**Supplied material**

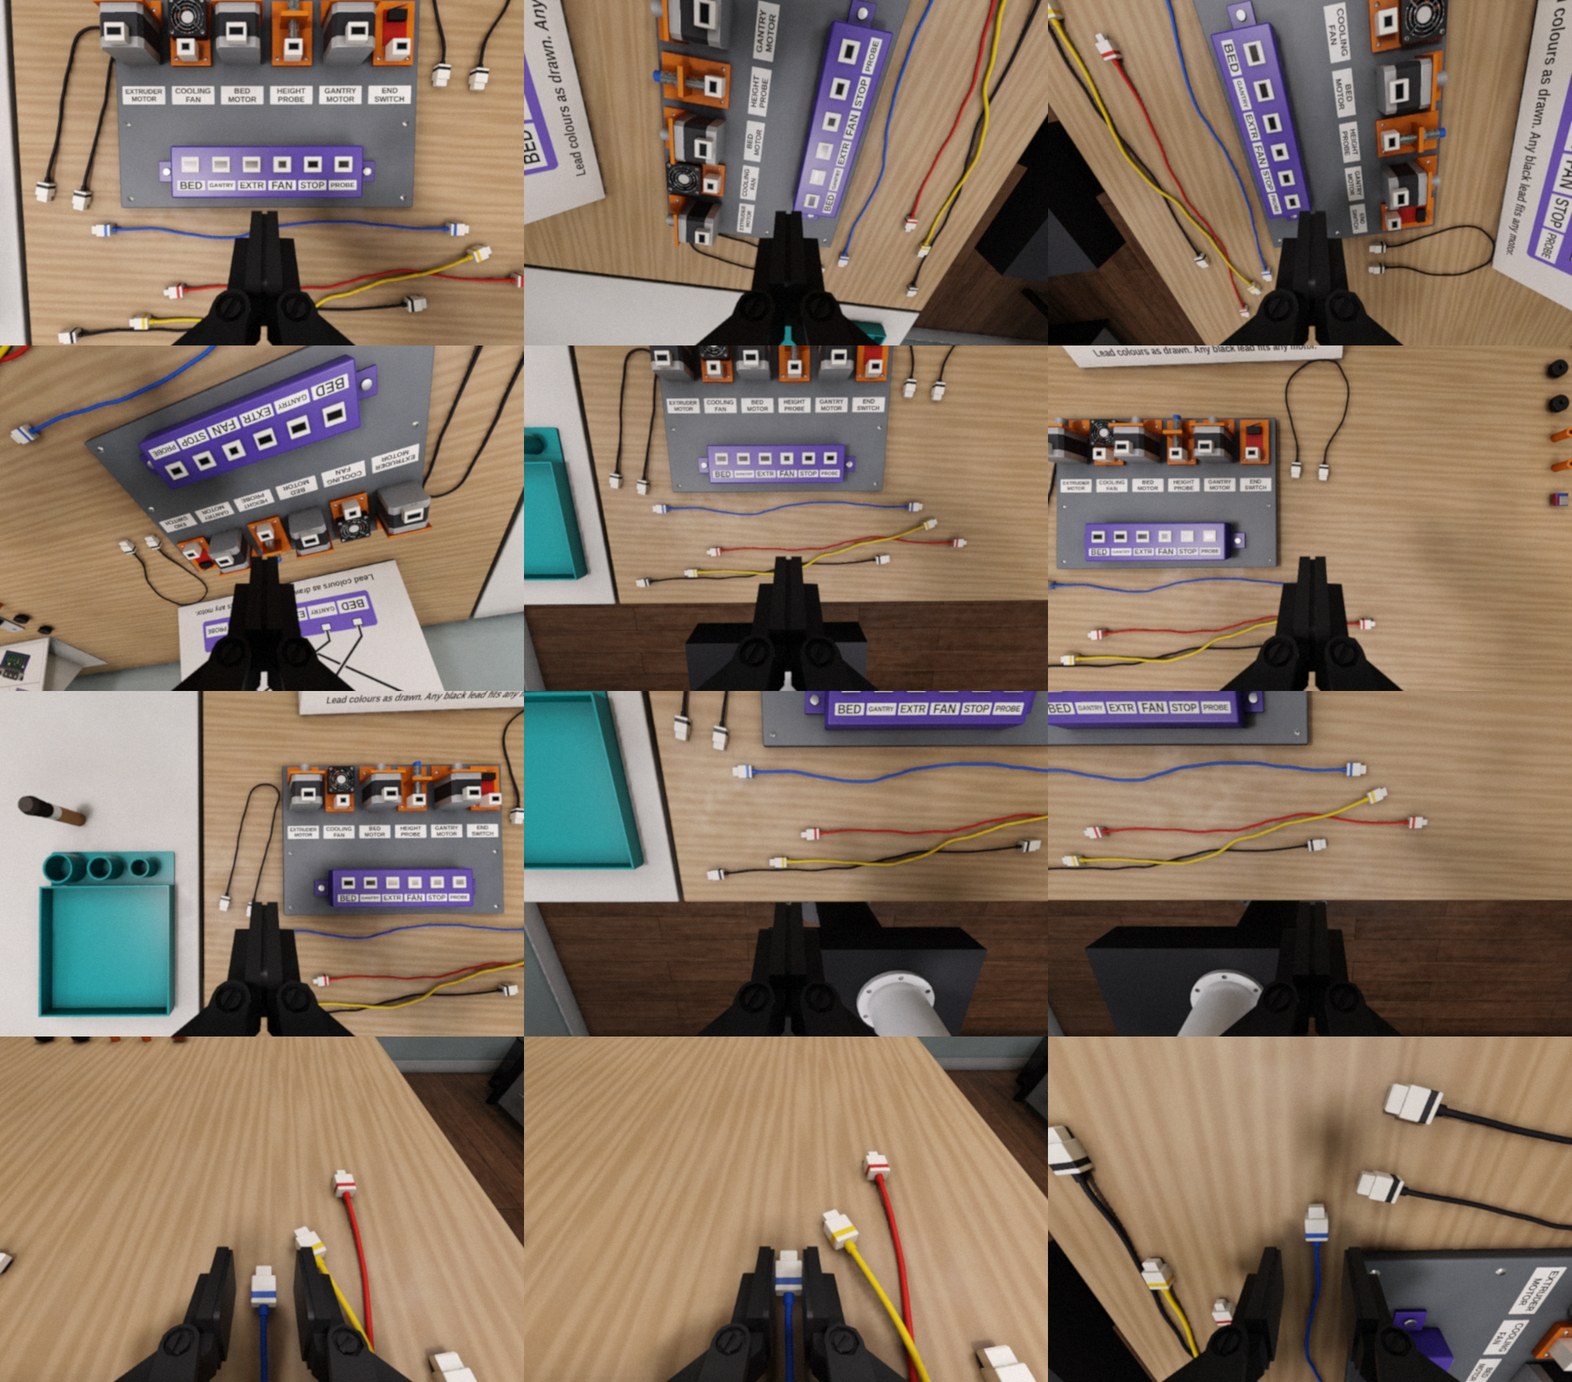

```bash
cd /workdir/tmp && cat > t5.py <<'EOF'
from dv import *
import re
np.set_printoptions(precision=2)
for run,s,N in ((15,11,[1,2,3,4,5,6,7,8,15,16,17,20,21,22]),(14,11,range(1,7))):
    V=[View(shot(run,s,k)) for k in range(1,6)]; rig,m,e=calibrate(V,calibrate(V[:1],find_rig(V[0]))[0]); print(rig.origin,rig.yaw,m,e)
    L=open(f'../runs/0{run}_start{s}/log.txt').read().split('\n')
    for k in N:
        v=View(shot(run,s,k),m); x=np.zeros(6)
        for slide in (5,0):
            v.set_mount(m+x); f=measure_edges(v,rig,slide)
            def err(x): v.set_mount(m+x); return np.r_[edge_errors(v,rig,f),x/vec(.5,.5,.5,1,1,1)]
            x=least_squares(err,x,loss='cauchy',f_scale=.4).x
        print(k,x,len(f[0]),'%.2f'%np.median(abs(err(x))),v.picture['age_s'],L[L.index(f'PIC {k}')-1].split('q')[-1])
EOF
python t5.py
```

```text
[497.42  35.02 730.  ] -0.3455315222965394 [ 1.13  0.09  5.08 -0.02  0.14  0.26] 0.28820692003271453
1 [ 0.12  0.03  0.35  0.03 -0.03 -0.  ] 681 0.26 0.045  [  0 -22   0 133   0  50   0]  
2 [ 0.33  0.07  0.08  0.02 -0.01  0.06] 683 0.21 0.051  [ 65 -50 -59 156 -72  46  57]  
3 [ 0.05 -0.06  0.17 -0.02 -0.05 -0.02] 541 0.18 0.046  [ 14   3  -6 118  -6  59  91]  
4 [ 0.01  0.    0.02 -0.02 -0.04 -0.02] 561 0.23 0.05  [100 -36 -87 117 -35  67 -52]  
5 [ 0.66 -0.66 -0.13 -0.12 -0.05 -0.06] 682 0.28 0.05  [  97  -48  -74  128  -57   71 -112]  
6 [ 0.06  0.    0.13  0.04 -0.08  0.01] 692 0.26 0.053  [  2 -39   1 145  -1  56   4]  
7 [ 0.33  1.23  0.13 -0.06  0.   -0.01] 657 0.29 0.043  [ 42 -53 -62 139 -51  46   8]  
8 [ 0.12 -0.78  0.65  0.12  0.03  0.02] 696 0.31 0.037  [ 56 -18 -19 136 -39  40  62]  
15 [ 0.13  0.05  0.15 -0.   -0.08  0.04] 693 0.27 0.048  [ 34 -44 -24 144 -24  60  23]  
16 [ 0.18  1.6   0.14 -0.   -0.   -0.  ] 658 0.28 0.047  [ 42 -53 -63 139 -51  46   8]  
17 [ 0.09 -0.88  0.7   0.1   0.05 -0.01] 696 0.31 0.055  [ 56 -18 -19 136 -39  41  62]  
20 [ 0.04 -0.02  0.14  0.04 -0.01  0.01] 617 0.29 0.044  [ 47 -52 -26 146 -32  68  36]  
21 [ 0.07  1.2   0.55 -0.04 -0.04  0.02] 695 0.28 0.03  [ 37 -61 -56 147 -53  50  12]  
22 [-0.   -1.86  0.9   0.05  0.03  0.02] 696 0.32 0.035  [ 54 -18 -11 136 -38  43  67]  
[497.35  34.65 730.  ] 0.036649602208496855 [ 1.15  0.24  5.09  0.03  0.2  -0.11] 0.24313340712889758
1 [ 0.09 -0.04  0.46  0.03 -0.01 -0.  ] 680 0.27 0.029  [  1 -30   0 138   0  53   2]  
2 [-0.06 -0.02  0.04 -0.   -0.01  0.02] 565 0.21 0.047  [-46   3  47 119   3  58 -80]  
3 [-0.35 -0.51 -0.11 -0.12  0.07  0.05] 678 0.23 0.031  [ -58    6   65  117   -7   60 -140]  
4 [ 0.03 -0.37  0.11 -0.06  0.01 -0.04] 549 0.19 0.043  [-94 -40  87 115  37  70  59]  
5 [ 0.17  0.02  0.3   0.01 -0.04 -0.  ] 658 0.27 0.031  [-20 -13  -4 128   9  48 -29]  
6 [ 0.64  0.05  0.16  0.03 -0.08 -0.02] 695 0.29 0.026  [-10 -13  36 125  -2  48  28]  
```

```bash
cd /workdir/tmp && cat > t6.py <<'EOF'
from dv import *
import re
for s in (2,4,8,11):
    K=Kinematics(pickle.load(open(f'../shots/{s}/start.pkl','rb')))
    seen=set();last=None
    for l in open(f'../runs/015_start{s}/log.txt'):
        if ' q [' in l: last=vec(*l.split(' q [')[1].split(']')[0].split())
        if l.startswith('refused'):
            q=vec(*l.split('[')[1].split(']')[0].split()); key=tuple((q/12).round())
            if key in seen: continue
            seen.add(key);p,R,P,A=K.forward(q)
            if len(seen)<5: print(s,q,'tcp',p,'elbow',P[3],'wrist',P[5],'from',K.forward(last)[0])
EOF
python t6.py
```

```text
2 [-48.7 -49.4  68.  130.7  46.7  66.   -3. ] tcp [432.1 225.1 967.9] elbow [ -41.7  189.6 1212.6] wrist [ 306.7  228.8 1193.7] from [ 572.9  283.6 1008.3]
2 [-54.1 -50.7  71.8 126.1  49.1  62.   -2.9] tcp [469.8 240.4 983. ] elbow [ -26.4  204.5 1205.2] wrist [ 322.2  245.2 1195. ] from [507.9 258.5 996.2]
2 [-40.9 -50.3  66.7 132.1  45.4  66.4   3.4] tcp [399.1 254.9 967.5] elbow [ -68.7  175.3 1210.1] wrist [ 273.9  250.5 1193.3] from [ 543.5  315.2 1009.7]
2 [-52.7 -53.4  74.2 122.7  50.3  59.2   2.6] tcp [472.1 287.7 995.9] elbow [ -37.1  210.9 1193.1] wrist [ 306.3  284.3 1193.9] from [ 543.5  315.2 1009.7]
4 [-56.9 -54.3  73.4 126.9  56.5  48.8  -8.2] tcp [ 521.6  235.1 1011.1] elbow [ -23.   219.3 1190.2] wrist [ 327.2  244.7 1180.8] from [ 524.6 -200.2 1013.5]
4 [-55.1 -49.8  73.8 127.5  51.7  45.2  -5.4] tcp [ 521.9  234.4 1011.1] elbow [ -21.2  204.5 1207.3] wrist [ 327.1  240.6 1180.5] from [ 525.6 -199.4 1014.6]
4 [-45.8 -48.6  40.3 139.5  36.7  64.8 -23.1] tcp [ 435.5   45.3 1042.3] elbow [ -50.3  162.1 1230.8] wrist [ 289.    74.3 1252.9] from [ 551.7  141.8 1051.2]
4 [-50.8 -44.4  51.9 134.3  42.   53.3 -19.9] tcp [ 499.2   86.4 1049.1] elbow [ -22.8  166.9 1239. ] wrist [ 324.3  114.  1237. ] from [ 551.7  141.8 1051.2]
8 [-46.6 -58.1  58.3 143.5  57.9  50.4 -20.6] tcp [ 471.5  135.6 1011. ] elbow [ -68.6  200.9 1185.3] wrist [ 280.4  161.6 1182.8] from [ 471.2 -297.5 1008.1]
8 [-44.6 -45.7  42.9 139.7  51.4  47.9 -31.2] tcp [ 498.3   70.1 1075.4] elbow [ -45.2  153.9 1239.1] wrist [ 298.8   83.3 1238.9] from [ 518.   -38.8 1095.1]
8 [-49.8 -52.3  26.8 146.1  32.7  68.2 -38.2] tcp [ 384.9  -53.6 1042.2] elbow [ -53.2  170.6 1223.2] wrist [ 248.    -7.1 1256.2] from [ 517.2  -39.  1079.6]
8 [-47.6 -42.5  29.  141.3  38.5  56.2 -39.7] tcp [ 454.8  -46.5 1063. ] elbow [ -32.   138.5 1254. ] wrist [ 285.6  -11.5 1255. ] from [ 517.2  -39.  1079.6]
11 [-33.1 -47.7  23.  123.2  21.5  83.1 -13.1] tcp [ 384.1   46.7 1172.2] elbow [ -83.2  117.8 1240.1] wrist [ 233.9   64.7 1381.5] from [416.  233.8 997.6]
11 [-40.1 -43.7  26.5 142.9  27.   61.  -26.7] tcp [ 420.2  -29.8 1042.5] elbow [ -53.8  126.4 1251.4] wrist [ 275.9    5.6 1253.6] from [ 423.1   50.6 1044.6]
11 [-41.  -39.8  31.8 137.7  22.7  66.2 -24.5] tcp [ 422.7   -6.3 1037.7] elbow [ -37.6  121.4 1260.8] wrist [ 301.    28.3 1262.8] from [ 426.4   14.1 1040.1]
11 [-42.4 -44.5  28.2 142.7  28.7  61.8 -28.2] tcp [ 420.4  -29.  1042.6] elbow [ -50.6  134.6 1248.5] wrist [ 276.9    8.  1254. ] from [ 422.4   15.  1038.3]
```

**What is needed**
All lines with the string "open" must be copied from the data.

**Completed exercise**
    L=open(f'../runs/0{run}_start{s}/log.txt').read().split('\n')
    K=Kinematics(pickle.load(open(f'../shots/{s}/start.pkl','rb')))
    for l in open(f'../runs/015_start{s}/log.txt'):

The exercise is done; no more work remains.